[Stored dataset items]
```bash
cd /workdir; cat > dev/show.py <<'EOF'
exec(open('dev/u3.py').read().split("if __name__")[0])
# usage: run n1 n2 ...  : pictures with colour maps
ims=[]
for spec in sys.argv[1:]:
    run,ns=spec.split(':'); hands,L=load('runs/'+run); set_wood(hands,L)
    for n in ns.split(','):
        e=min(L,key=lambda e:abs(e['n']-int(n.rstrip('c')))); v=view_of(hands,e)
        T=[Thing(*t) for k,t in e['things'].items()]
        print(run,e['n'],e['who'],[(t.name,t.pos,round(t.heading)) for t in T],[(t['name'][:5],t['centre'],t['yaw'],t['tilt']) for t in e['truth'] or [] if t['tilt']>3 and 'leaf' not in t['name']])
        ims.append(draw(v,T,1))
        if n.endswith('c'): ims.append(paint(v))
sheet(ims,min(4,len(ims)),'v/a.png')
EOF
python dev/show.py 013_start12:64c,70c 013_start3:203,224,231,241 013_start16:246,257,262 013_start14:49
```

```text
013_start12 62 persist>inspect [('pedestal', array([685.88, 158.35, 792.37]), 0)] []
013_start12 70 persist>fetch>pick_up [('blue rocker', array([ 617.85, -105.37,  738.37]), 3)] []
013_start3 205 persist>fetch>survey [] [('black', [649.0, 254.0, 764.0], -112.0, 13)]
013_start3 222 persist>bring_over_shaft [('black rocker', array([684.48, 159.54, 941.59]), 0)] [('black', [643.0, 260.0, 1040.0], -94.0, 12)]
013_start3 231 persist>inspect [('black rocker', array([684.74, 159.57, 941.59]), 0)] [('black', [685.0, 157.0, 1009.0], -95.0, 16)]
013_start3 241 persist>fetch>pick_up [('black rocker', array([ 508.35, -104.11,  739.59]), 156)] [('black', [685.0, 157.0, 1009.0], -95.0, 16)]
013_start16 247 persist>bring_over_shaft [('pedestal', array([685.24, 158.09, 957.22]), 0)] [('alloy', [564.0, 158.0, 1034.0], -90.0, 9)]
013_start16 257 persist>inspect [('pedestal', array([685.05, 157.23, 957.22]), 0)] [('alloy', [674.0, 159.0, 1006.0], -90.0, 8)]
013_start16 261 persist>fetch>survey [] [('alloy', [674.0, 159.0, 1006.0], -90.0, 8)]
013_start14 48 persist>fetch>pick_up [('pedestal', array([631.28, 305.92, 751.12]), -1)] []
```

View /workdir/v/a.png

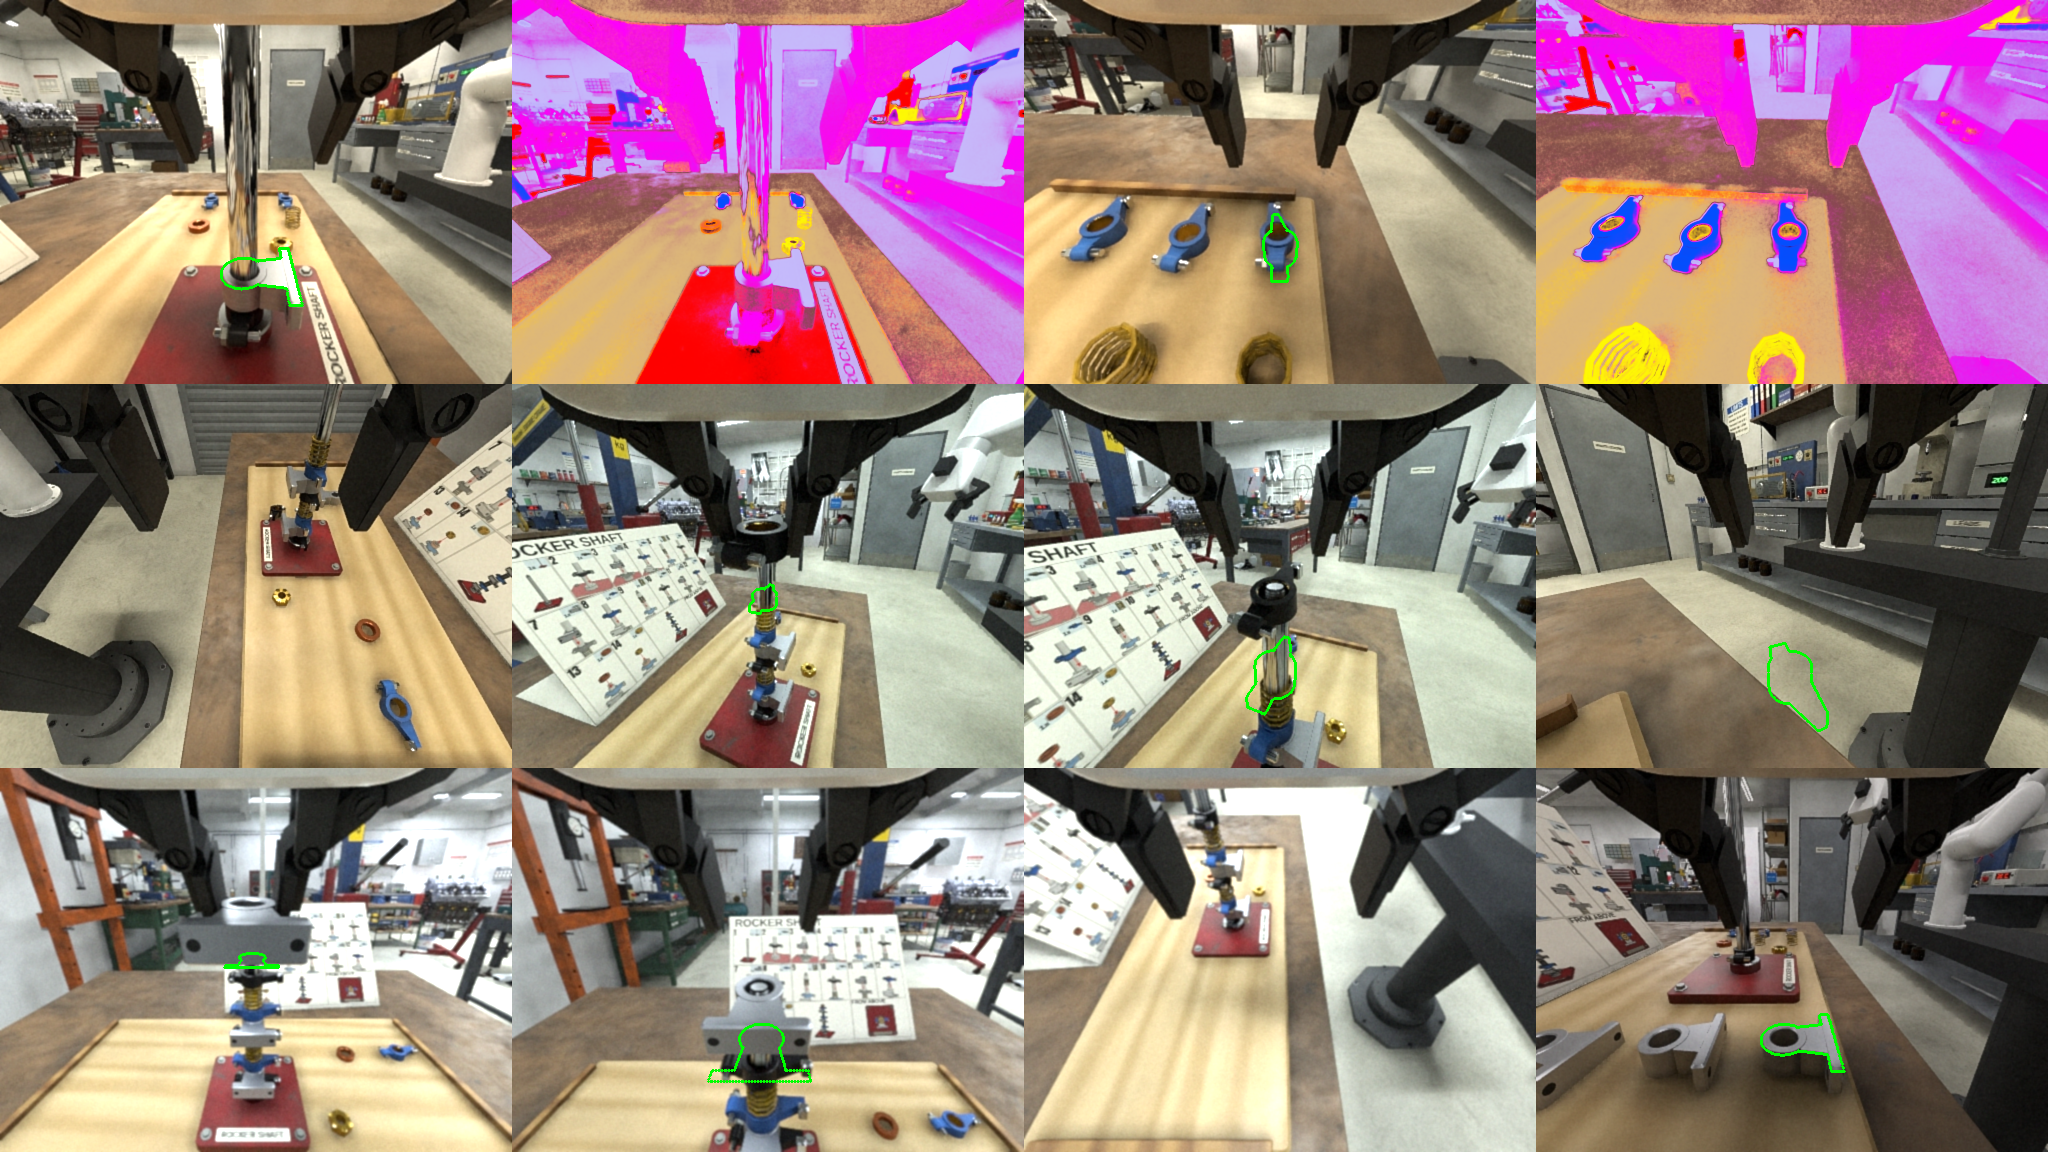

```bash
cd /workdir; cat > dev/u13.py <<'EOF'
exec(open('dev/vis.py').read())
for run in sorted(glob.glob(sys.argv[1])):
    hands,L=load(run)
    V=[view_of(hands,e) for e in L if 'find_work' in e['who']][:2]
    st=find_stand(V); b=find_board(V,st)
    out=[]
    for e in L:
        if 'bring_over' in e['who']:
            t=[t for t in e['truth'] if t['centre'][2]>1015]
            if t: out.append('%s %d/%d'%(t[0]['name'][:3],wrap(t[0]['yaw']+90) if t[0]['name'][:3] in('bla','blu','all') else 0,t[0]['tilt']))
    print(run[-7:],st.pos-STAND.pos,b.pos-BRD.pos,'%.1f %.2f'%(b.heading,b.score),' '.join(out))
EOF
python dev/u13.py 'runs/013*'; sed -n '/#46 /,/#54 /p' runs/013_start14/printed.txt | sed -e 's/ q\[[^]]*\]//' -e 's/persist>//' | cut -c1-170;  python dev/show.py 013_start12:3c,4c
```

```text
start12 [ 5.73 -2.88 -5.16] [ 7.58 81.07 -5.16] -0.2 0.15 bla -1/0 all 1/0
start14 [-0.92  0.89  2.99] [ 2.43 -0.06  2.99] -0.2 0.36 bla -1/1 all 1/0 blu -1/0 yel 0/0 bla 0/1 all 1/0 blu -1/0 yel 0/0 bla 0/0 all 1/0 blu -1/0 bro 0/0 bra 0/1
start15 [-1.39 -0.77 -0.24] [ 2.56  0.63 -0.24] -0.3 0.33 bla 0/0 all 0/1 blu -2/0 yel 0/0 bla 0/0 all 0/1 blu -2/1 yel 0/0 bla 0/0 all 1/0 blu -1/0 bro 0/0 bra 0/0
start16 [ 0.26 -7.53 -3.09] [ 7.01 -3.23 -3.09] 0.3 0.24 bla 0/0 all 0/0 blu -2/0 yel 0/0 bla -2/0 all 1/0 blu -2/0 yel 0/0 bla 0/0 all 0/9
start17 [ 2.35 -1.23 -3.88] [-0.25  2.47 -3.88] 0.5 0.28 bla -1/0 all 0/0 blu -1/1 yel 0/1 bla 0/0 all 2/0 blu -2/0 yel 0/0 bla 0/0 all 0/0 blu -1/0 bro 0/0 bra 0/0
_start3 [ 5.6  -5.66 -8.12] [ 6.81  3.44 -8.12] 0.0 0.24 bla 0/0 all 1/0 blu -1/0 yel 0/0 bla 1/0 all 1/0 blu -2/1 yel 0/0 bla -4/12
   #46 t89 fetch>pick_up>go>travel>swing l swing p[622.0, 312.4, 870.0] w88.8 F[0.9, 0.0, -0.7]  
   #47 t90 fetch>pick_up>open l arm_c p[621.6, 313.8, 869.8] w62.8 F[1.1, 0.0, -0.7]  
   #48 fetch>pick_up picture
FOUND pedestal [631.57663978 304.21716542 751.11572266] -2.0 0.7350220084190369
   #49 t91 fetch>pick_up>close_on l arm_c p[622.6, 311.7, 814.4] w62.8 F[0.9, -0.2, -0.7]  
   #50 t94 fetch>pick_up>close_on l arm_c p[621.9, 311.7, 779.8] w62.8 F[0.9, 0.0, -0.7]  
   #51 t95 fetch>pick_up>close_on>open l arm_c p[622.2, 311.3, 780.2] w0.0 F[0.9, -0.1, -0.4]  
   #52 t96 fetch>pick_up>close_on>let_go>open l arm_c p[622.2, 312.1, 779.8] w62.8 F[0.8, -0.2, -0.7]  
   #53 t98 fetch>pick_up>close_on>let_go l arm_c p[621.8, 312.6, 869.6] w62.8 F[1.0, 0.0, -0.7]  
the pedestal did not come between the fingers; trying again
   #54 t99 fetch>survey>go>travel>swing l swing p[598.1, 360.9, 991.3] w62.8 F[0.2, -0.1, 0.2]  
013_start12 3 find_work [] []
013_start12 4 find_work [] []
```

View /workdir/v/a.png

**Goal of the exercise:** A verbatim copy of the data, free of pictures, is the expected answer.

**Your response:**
```bash
cd /workdir; cat > dev/show.py <<'EOF'
exec(open('dev/u3.py').read().split("if __name__")[0])
# usage: run n1 n2 ...  : pictures with colour maps
ims=[]
for spec in sys.argv[1:]:
    run,ns=spec.split(':'); hands,L=load('runs/'+run); set_wood(hands,L)
    for n in ns.split(','):
        e=min(L,key=lambda e:abs(e['n']-int(n.rstrip('c')))); v=view_of(hands,e)
        T=[Thing(*t) for k,t in e['things'].items()]
        print(run,e['n'],e['who'],[(t.name,t.pos,round(t.heading)) for t in T],[(t['name'][:5],t['centre'],t['yaw'],t['tilt']) for t in e['truth'] or [] if t['tilt']>3 and 'leaf' not in t['name']])
        ims.append(draw(v,T,1))
        if n.endswith('c'): ims.append(paint(v))
sheet(ims,min(4,len(ims)),'v/a.png')
EOF
python dev/show.py 013_start12:64c,70c 013_start3:203,224,231,241 013_start16:246,257,262 013_start14:49
```

```text
013_start12 62 persist>inspect [('pedestal', array([685.88, 158.35, 792.37]), 0)] []
013_start12 70 persist>fetch>pick_up [('blue rocker', array([ 617.85, -105.37,  738.37]), 3)] []
013_start3 205 persist>fetch>survey [] [('black', [649.0, 254.0, 764.0], -112.0, 13)]
013_start3 222 persist>bring_over_shaft [('black rocker', array([684.48, 159.54, 941.59]), 0)] [('black', [643.0, 260.0, 1040.0], -94.0, 12)]
013_start3 231 persist>inspect [('black rocker', array([684.74, 159.57, 941.59]), 0)] [('black', [685.0, 157.0, 1009.0], -95.0, 16)]
013_start3 241 persist>fetch>pick_up [('black rocker', array([ 508.35, -104.11,  739.59]), 156)] [('black', [685.0, 157.0, 1009.0], -95.0, 16)]
013_start16 247 persist>bring_over_shaft [('pedestal', array([685.24, 158.09, 957.22]), 0)] [('alloy', [564.0, 158.0, 1034.0], -90.0, 9)]
013_start16 257 persist>inspect [('pedestal', array([685.05, 157.23, 957.22]), 0)] [('alloy', [674.0, 159.0, 1006.0], -90.0, 8)]
013_start16 261 persist>fetch>survey [] [('alloy', [674.0, 159.0, 1006.0], -90.0, 8)]
013_start14 48 persist>fetch>pick_up [('pedestal', array([631.28, 305.92, 751.12]), -1)] []
```

View /workdir/v/a.png


```bash
cd /workdir; cat > dev/u13.py <<'EOF'
exec(open('dev/vis.py').read())
for run in sorted(glob.glob(sys.argv[1])):
    hands,L=load(run)
    V=[view_of(hands,e) for e in L if 'find_work' in e['who']][:2]
    st=find_stand(V); b=find_board(V,st)
    out=[]
    for e in L:
        if 'bring_over' in e['who']:
            t=[t for t in e['truth'] if t['centre'][2]>1015]
            if t: out.append('%s %d/%d'%(t[0]['name'][:3],wrap(t[0]['yaw']+90) if t[0]['name'][:3] in('bla','blu','all') else 0,t[0]['tilt']))
    print(run[-7:],st.pos-STAND.pos,b.pos-BRD.pos,'%.1f %.2f'%(b.heading,b.score),' '.join(out))
EOF
python dev/u13.py 'runs/013*'; sed -n '/#46 /,/#54 /p' runs/013_start14/printed.txt | sed -e 's/ q\[[^]]*\]//' -e 's/persist>//' | cut -c1-170;  python dev/show.py 013_start12:3c,4c
```

```text
start12 [ 5.73 -2.88 -5.16] [ 7.58 81.07 -5.16] -0.2 0.15 bla -1/0 all 1/0
start14 [-0.92  0.89  2.99] [ 2.43 -0.06  2.99] -0.2 0.36 bla -1/1 all 1/0 blu -1/0 yel 0/0 bla 0/1 all 1/0 blu -1/0 yel 0/0 bla 0/0 all 1/0 blu -1/0 bro 0/0 bra 0/1
start15 [-1.39 -0.77 -0.24] [ 2.56  0.63 -0.24] -0.3 0.33 bla 0/0 all 0/1 blu -2/0 yel 0/0 bla 0/0 all 0/1 blu -2/1 yel 0/0 bla 0/0 all 1/0 blu -1/0 bro 0/0 bra 0/0
start16 [ 0.26 -7.53 -3.09] [ 7.01 -3.23 -3.09] 0.3 0.24 bla 0/0 all 0/0 blu -2/0 yel 0/0 bla -2/0 all 1/0 blu -2/0 yel 0/0 bla 0/0 all 0/9
start17 [ 2.35 -1.23 -3.88] [-0.25  2.47 -3.88] 0.5 0.28 bla -1/0 all 0/0 blu -1/1 yel 0/1 bla 0/0 all 2/0 blu -2/0 yel 0/0 bla 0/0 all 0/0 blu -1/0 bro 0/0 bra 0/0
_start3 [ 5.6  -5.66 -8.12] [ 6.81  3.44 -8.12] 0.0 0.24 bla 0/0 all 1/0 blu -1/0 yel 0/0 bla 1/0 all 1/0 blu -2/1 yel 0/0 bla -4/12
   #46 t89 fetch>pick_up>go>travel>swing l swing p[622.0, 312.4, 870.0] w88.8 F[0.9, 0.0, -0.7]  
   #47 t90 fetch>pick_up>open l arm_c p[621.6, 313.8, 869.8] w62.8 F[1.1, 0.0, -0.7]  
   #48 fetch>pick_up picture
FOUND pedestal [631.57663978 304.21716542 751.11572266] -2.0 0.7350220084190369
   #49 t91 fetch>pick_up>close_on l arm_c p[622.6, 311.7, 814.4] w62.8 F[0.9, -0.2, -0.7]  
   #50 t94 fetch>pick_up>close_on l arm_c p[621.9, 311.7, 779.8] w62.8 F[0.9, 0.0, -0.7]  
   #51 t95 fetch>pick_up>close_on>open l arm_c p[622.2, 311.3, 780.2] w0.0 F[0.9, -0.1, -0.4]  
   #52 t96 fetch>pick_up>close_on>let_go>open l arm_c p[622.2, 312.1, 779.8] w62.8 F[0.8, -0.2, -0.7]  
   #53 t98 fetch>pick_up>close_on>let_go l arm_c p[621.8, 312.6, 869.6] w62.8 F[1.0, 0.0, -0.7]  
the pedestal did not come between the fingers; trying again
   #54 t99 fetch>survey>go>travel>swing l swing p[598.1, 360.9, 991.3] w62.8 F[0.2, -0.1, 0.2]  
013_start12 3 find_work [] []
013_start12 4 find_work [] []
```

View /workdir/v/a.png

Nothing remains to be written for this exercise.